А вот доктору Лайнус сейчас сказал бы пару ласковых…

— Очнулись? — бодро спросил старлей высоким мальчишеским голосом, хотя выглядел лет на тридцать. — Ну и замечательно. Сейчас приведу в чувство вашу спутницу.

— Не стоит. Отвернись.

— Что, простите?

— Отвернись.

Старлей, не понимая причин своего послушания, развернулся к ним спиной, продемонстрировав проступающие под халатом худые лопатки.

— Я все же не понимаю…

— Не надо тебе понимать. Просто делай, что говорю.

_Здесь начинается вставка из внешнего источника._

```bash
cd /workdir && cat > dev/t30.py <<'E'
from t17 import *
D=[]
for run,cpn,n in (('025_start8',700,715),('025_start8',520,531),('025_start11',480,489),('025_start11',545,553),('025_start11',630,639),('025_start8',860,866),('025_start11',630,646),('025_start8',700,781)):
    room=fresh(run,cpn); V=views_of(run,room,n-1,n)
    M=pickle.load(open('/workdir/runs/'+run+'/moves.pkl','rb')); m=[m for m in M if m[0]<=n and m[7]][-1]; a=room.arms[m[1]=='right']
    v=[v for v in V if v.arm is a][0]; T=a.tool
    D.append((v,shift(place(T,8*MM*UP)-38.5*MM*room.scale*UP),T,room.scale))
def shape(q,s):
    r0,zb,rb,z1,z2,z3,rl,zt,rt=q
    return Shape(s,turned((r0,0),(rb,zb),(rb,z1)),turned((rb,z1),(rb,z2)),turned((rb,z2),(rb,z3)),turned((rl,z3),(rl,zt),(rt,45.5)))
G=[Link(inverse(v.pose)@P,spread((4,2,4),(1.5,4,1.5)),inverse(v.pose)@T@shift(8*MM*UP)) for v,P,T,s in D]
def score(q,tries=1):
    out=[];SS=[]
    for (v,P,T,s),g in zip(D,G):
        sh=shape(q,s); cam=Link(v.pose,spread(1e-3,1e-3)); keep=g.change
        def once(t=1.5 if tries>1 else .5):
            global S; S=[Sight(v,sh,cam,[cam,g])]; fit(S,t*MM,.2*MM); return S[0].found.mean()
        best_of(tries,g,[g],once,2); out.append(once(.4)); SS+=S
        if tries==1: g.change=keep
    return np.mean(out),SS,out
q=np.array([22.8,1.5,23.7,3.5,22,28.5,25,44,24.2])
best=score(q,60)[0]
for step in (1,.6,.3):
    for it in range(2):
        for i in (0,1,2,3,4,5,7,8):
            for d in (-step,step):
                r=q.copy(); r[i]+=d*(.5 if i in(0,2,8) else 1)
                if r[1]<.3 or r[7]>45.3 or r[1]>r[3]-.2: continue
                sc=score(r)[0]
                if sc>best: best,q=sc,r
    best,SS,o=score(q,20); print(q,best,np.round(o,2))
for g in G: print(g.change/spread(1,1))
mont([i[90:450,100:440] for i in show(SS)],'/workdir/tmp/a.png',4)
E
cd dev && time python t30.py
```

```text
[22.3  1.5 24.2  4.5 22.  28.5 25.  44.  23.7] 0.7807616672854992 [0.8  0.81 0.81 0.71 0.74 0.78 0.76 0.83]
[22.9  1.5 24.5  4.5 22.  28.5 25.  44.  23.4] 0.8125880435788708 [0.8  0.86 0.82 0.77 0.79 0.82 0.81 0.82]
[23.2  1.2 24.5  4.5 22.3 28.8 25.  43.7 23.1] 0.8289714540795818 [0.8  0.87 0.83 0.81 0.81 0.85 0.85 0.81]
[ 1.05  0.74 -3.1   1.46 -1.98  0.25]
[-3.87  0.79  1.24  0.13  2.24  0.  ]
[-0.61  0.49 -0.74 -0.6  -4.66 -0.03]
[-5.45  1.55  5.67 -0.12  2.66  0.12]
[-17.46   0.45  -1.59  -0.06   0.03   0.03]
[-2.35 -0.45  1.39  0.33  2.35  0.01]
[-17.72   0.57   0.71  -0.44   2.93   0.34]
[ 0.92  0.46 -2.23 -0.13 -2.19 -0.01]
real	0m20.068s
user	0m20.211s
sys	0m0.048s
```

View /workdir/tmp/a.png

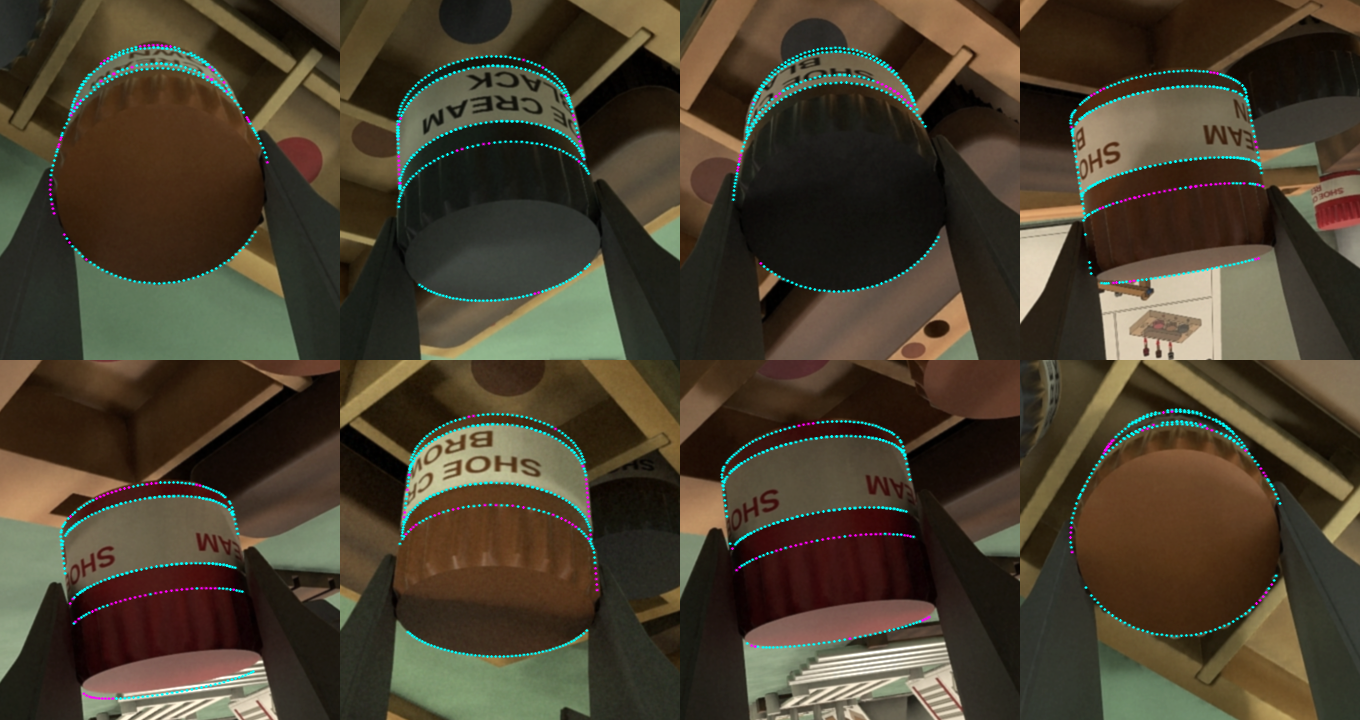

Когда старший лейтенант медицинской службы взялся оказывать первую помощь Зайде, ей пришлось раздеться — снять безрукавку, стянуть с себя окровавленный топик и швырнуть в урну. Она проделала это с каменной физиономией. Пока старлей накладывал швы на множество глубоких и неприятных на вид ран на широкой спине бикаэлки, изрезанной осколками спасательной капсулы, и обрабатывал их поверху медпеной, Зайда даже не поморщилась, хотя спина горела от боли — Лайнус хорошо чувствовал состояние компаньонки. Но когда эскулап занялся ее сломанной ключицей и поврежденными ребрами, Зайда напряглась. Взгляд тавеллианца ее давно не смущал, они слишком долго вместе, всякие ситуации бывали, но старлей был чужаком. Дело в том, что она никогда не носила лифчиков. А демонстрировать чужаку грудь считала ниже своего достоинства. Поэтому жестко предупредила эскулапа, что если его внимание покажется ей слишком назойливым, то она ему что-нибудь сломает без всяких угрызений совести. Лейтенант побагровел от смущения, его откровенное любопытство тут же сникло, и до окончания операции он старательно избегал взглядом запретных зон. Хотя это было довольно трудно — тело у бикаэлки было роскошным, не говоря уже о груди.